The Baron’s face turned ashen and he drank deeply from a crystal glass of whisky, staring hollow-eyed into the last flickering flame, as the traffic at the junction of Theobalds Road and Gray’s Inn Road outside grew uncharacteristically silent for the hour. “That’s just it, Turds, old man,” he muttered, “I did. But they keep popping up on to my phone.” “Let me see!” snapped Turds, snatching up the offending item and turning it on, his fat eyes suddenly widening in horror as he scrolled the screen. The messages! Thousands of them! Thousands of deals! Thousands of deaths! Billions of pounds! “Destroy this phone, Baron, destroy it!” shouted Turds.

“That’s not the end of it, Turds, old boy,” gibbered the Baron, like a man witness to a horrific vision of such virulence he is no longer accountable to reason, “they’re everywhere.” And with that, the Baron flipped up the lid of his laptop and Turds saw those same swathes of incriminating texts rolling endlessly past, Saint Peter’s Book of Life aflame.
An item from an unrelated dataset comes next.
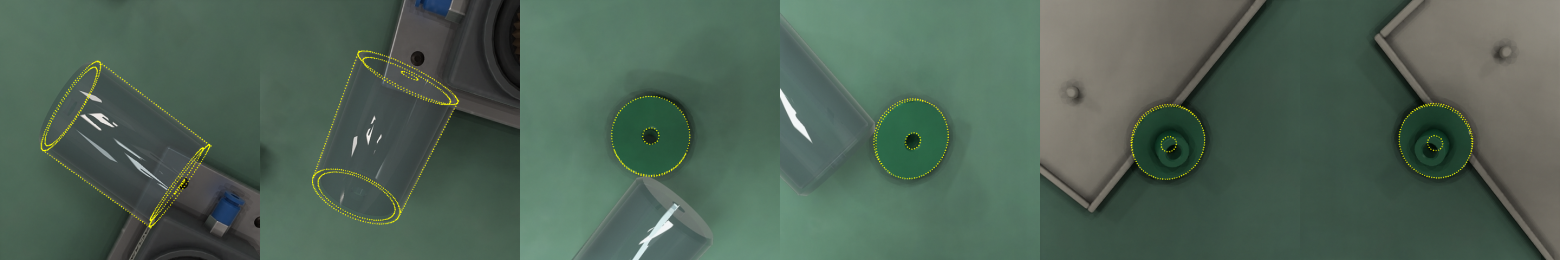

The final flicker of fire in the grate suddenly died and the Banker burst into tears in the darkness, but as he did, the Baron’s television exploded into life, the flatscreen filling with disputed litanies of funnelled funds and the expendable dead.

“The dead!”, squealed the Banker, as Turds tried to slap the fear out of him, “The dead will not be silenced! The dead will speak and we must answer.” Then, with a crackling surge of arcane power, each of the Baron’s three devices burned out and the room went black. Turds smoothed out his shivering successor’s crumpled jacket and straightened his tie. “Probably a simple connectivity issue, Baron,” he suggested, unconvincingly. “I’ll have MI5 send round a sympathetic tech wallah. Toodle-oo.”

His guests hurriedly departed, the Baron stood alone at the window of his mansion block apartment, the whisky untouched in the glass he clasped in his cold and frozen hand. The sun began to climb over the Wren spires of the City, spires that rose like fingers, coming out from the damp earth and pointing for ever, fingers rising from the damp earth and pointing forever at him.